En otro lado se sitúan quienes afirman que algo debe fallar en las ciencias sociales cuando la realidad social es tan insatisfactoria. Las ciencias naturales han logrado notables realizaciones en las dos o tres últimas centurias, elevando el nivel de vida de forma considerable. Las ciencias sociales, en cambio, han fracasado de modo lamentable en su pretensión de mejorar las condiciones humanas. No han sido capaces de suprimir la miseria y el hambre, las crisis económicas y el paro, la guerra y la tiranía. Son, pues, ciencias estériles, que en nada contribuyen a la felicidad y a la bienandanza de la humanidad.

Estos detractores no advierten que los grandes progresos de los métodos técnicos de producción y el consiguiente incremento de la riqueza y el bienestar se materializaron únicamente cuando se aplicaron las medidas liberales que eran la aplicación práctica de las enseñanzas de la economía. Fueron las ideas de los economistas clásicos las que eliminaron las barreras impuestas por las viejas leyes, costumbres y prejuicios seculares sobre las aplicaciones tecnológicas y las que liberaron a promotores e innovadores geniales de la camisa de fuerza con que la organización gremial, el paternalismo gubernamental y toda suerte de presiones sociales les maniataban. Los economistas minaron el venerado prestigio de militaristas y expoliadores, poniendo de manifiesto los beneficios que comporta la pacífica actividad mercantil. Ninguno de los grandes inventos modernos se habría implantado si la mentalidad de la era precapitalista no hubiera sido completamente destruida por los economistas. La generalmente denominada «revolución industrial» fue consecuencia de la «revolución ideológica» provocada por las doctrinas económicas. Los economistas demostraron la inconsistencia de los viejos dogmas: que no es lícito ni justo vencer al competidor produciendo géneros mejores y más baratos; que es reprochable desviarse de los métodos tradicionales de producción; que las máquinas son perniciosas porque causan paro; que el deber de gobernante consiste en impedir el enriquecimiento del empresario y conceder protección a los menos aptos frente a la competencia de los más eficientes; que restringir la libertad empresarial mediante la fuerza y la coacción del estado o de otros organismos y asociaciones promueve el bienestar social. La escuela de Manchester y los fisiócratas franceses formaron la vanguardia del capitalismo moderno. Sólo gracias a ellos pudieron progresar esas ciencias naturales que han derramado beneficios sin cuento sobre las masas.

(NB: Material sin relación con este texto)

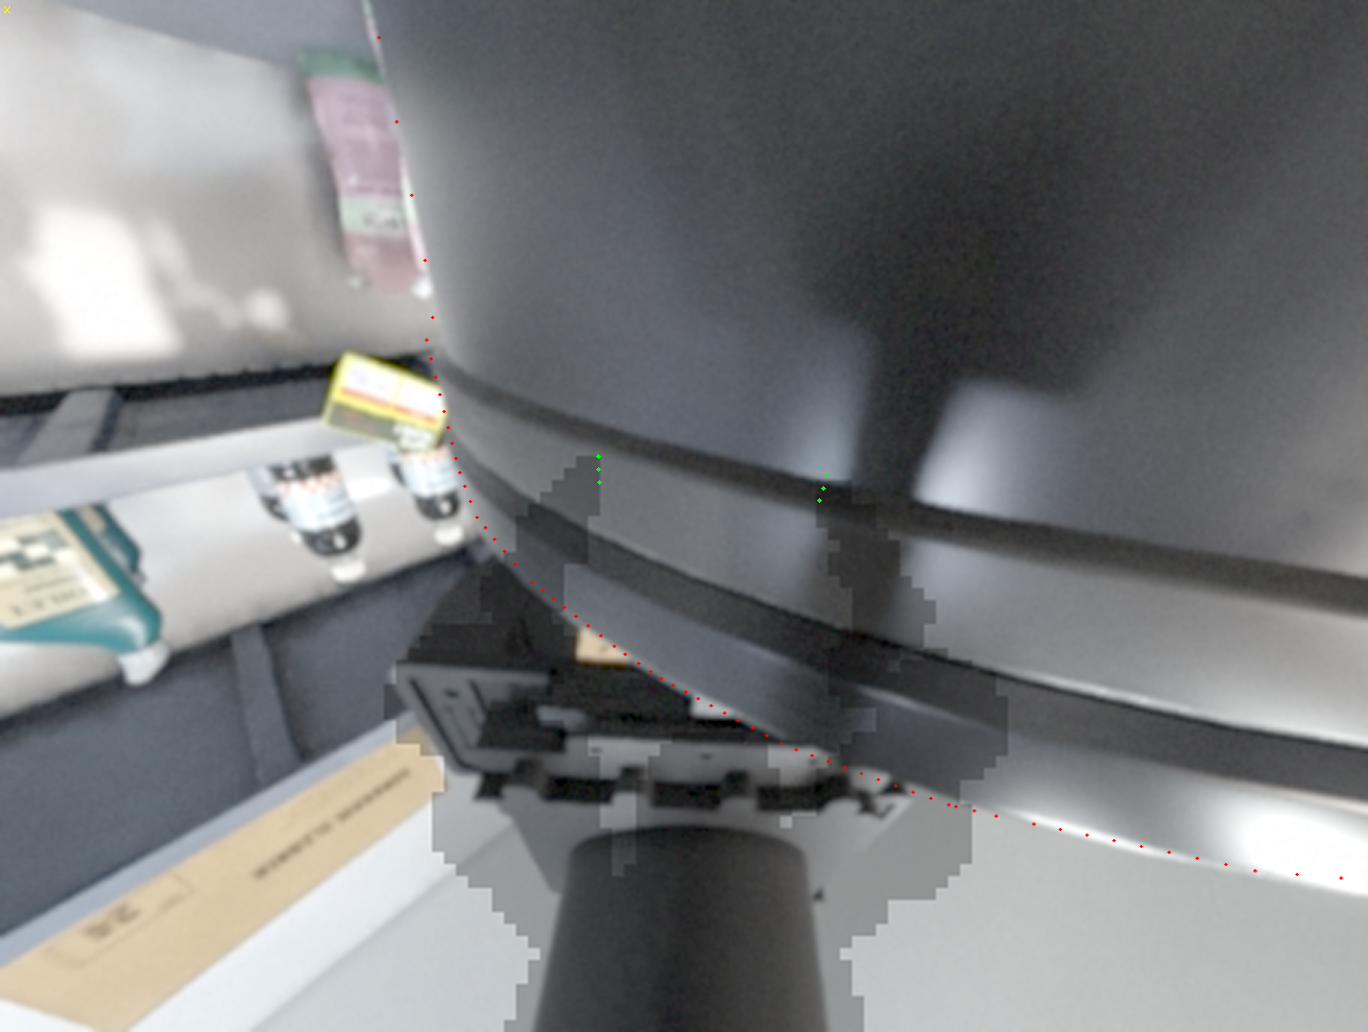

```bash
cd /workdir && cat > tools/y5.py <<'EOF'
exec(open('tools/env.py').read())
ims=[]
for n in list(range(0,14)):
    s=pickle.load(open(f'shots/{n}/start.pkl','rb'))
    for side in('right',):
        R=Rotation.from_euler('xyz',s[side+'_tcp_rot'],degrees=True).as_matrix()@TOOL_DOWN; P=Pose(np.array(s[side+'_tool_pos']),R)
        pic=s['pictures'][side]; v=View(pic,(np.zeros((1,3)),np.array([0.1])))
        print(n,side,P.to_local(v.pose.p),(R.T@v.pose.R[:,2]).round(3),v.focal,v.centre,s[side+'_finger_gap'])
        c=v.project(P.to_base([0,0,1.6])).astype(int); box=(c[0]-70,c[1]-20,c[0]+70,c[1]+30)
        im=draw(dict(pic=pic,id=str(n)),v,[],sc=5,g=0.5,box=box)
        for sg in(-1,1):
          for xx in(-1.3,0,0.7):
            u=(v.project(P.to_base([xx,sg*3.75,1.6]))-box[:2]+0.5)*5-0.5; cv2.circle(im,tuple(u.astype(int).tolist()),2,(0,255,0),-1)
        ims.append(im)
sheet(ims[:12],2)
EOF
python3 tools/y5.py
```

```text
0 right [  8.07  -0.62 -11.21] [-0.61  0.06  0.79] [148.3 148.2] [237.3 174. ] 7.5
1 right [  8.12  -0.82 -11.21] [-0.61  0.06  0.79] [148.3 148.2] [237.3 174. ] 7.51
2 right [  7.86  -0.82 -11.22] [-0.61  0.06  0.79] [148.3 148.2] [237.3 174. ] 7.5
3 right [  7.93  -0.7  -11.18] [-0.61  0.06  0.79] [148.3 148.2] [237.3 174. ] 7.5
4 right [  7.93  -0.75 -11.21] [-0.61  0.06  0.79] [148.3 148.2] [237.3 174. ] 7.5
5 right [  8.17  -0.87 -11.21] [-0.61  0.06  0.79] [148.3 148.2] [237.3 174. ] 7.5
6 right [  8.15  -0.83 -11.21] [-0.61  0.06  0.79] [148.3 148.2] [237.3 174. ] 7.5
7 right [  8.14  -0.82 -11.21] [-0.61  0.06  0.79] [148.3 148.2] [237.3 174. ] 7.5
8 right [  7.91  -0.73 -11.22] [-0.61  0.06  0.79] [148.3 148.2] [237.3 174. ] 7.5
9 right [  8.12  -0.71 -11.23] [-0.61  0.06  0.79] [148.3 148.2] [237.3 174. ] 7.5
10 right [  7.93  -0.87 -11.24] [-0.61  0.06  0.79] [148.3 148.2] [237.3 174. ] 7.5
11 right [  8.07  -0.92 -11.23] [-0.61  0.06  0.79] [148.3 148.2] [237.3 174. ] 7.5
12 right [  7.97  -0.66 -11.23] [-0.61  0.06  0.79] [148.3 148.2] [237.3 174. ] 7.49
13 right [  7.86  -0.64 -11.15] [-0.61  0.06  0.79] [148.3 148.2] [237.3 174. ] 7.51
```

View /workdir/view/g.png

Lo malo de nuestro siglo es precisamente su enorme ignorancia sobre la influencia que la libertad económica tuvo en el progreso técnico de los últimos doscientos años. Se engaña la gente cuando supone que la coincidente aparición de los nuevos métodos de producción y la política del laissez faire fue puramente casual. Cegados por el mito marxista, nuestros coetáneos creen que la moderna industrialización es consecuencia de unas misteriosas «fuerzas productivas» que funcionan independientemente de los factores ideológicos. Se cree que la economía clásica no tuvo parte alguna en el advenimiento del capitalismo, sino que más bien fue su fruto, su «superestructura ideológica», es decir, una doctrina meramente justificativa de las inicuas pretensiones de los explotadores. De ello se seguiría que la abolición de la economía de mercado y su sustitución por el totalitarismo socialista no perturbaría gravemente el constante perfeccionamiento de la técnica. Al contrario, el progreso social se acentuaría al suprimirse los obstáculos con que el egoísmo de los capitalistas lo entorpece.

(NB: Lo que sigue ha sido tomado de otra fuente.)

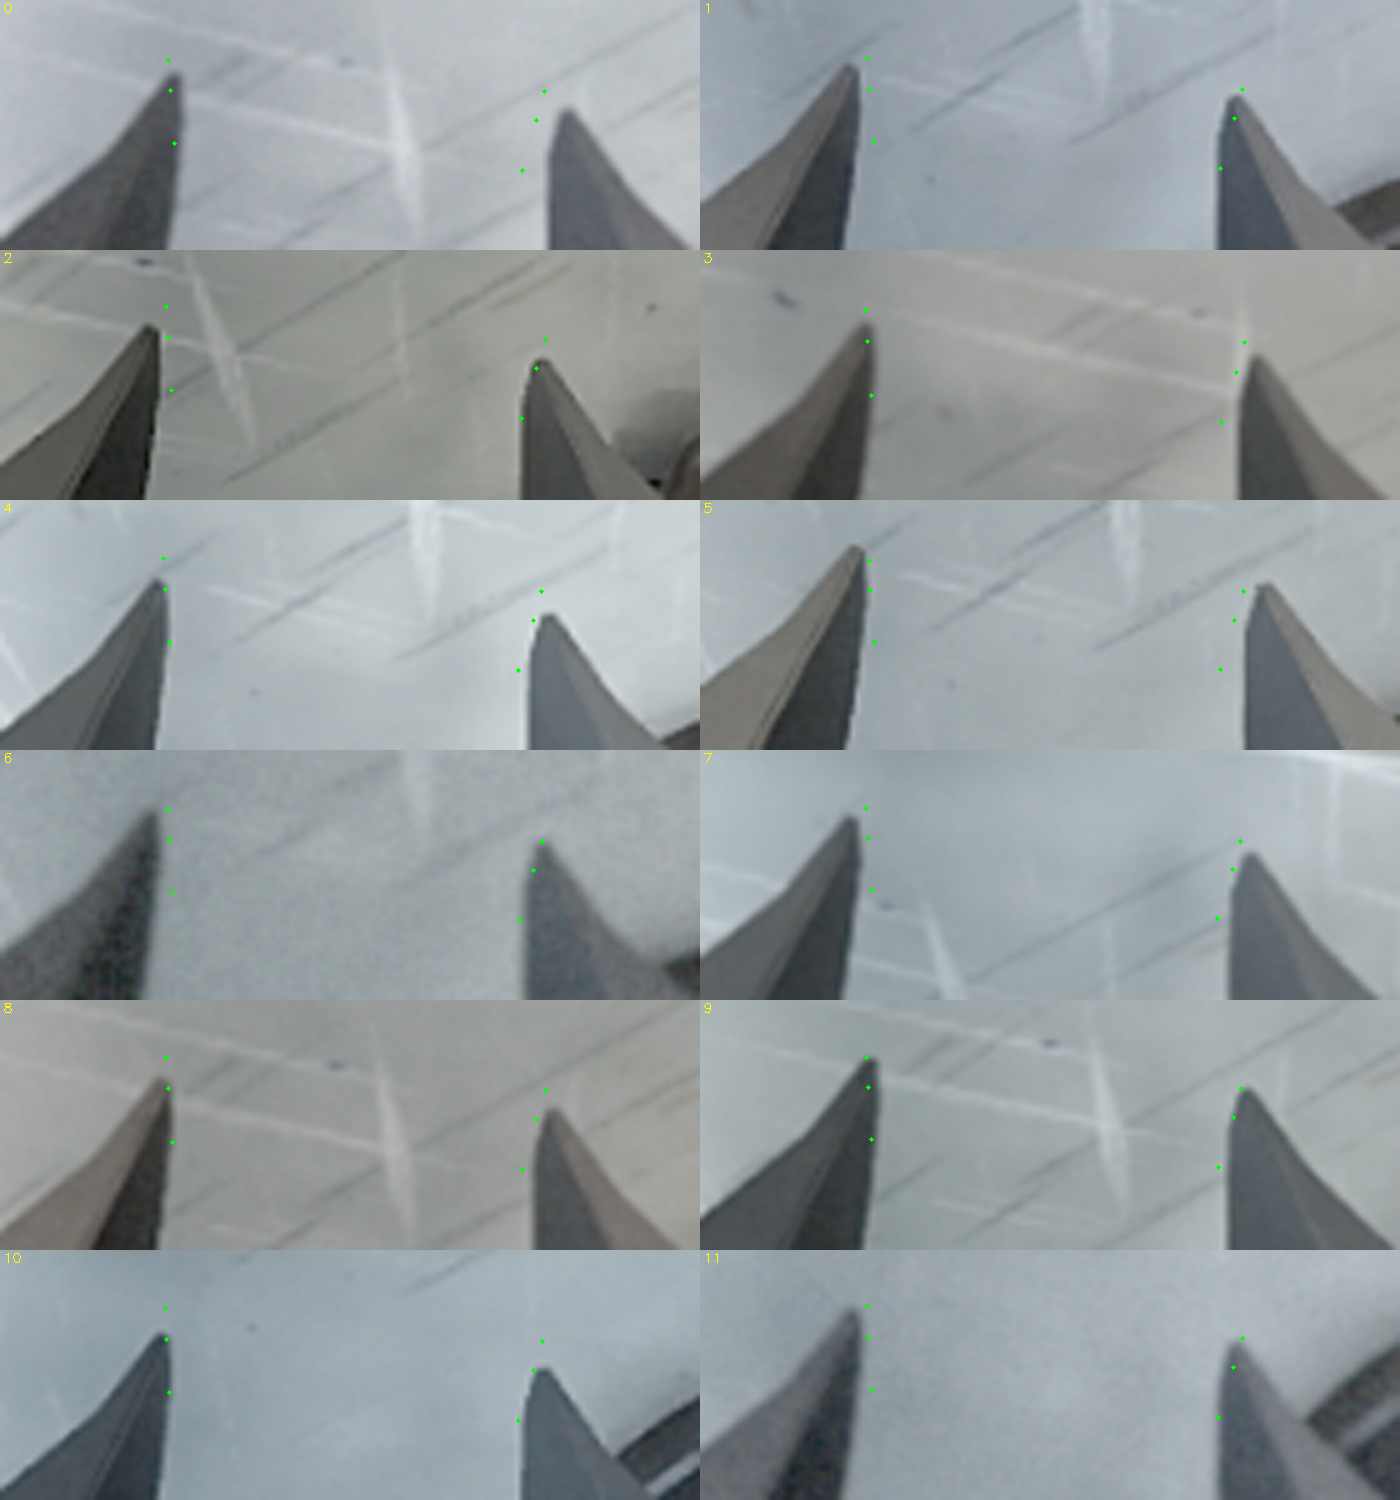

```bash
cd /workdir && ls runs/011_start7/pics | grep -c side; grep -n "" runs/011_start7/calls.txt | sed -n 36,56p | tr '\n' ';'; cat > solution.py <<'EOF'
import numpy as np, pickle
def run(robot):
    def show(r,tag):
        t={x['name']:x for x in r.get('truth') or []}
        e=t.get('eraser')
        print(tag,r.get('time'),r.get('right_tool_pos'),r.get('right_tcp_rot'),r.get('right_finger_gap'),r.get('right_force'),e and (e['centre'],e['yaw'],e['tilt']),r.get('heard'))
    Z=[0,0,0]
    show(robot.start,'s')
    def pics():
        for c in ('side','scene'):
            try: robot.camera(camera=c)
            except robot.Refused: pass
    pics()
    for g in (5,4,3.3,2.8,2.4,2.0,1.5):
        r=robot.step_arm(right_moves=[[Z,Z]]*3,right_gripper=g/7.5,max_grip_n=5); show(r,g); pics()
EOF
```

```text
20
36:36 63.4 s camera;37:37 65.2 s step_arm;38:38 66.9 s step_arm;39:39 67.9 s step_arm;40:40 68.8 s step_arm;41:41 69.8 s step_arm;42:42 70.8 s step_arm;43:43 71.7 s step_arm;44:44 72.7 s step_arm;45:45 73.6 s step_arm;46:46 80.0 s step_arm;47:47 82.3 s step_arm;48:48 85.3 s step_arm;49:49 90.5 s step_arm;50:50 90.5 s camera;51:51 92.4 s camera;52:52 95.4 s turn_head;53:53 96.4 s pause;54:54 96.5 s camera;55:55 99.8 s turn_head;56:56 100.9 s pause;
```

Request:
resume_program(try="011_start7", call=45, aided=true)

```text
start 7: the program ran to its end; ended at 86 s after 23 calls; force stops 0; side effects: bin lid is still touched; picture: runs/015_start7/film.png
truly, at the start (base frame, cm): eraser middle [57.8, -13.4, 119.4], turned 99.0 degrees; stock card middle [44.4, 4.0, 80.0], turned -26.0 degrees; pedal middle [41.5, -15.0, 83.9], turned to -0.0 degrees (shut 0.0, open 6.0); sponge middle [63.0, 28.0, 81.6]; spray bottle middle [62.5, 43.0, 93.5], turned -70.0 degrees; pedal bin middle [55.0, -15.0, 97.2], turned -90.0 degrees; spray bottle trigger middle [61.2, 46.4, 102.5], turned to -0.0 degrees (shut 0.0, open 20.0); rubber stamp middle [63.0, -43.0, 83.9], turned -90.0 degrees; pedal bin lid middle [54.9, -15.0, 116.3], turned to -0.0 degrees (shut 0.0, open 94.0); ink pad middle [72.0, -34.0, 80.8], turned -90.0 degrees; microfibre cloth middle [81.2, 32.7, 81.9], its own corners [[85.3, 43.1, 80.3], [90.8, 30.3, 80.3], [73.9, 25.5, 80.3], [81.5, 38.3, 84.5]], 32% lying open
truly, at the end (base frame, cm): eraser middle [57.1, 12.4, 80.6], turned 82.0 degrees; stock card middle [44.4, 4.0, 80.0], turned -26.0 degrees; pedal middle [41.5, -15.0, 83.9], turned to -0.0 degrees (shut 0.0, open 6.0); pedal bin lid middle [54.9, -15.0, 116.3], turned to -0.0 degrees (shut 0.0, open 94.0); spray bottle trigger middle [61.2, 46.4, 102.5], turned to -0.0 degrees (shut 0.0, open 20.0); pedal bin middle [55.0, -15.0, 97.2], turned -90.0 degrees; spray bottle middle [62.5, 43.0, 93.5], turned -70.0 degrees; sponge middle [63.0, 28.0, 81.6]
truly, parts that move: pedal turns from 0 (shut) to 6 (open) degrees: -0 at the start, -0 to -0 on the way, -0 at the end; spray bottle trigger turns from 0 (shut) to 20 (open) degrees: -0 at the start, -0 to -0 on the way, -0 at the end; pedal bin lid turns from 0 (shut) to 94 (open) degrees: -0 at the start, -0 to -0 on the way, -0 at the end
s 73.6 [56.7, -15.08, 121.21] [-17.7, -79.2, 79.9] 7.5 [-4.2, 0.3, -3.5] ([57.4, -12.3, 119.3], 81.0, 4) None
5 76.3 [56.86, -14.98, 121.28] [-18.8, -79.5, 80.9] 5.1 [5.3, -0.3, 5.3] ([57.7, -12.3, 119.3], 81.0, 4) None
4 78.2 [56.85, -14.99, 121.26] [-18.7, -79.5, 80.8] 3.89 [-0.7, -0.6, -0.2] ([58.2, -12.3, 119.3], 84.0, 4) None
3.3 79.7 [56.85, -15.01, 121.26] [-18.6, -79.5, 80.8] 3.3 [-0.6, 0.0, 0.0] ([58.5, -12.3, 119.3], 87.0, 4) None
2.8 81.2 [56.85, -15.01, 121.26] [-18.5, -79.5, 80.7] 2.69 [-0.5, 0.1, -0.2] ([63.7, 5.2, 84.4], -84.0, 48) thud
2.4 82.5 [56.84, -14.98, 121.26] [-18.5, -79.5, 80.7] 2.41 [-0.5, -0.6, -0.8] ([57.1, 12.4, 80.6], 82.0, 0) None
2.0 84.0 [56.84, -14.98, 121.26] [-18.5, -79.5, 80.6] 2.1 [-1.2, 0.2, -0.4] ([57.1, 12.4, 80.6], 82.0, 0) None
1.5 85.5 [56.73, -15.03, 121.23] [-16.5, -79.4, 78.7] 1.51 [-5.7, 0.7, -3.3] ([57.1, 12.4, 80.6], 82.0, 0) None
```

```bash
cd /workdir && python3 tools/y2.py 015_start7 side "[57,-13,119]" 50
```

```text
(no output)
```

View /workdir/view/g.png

La rebelión contra la ciencia económica es la característica de esta nuestra época de guerras despiadadas y de desintegración social. Tomás Carlyle tachó a la economía de «ciencia triste» y Carlos Marx calificó a los economistas de «sicofantes de la burguesía». Los charlatanes, para ponderar sus remedios y los fáciles atajos que en su opinión conducen al paraíso terrenal, denigran la economía calificándola de «ortodoxa» y «reaccionaria». Los demagogos se vanaglorian de supuestas victorias por ellos conseguidas sobre la economía. El hombre «práctico» se jacta de despreciar lo económico y de ignorar las enseñanzas impartidas por meros «profesores». La política de las últimas décadas fue forjada por una mentalidad que se mofa de todas las teorías económicas sensatas y ensalza en cambio las torpes doctrinas de los detractores de aquéllas. En la mayoría de los países la llamada «economía ortodoxa» está desterrada de las universidades y es virtualmente desconocida por estadistas, políticos y escritores. No podemos culpar de la triste situación actual a una ciencia desdeñada y desconocida por masas y dirigentes.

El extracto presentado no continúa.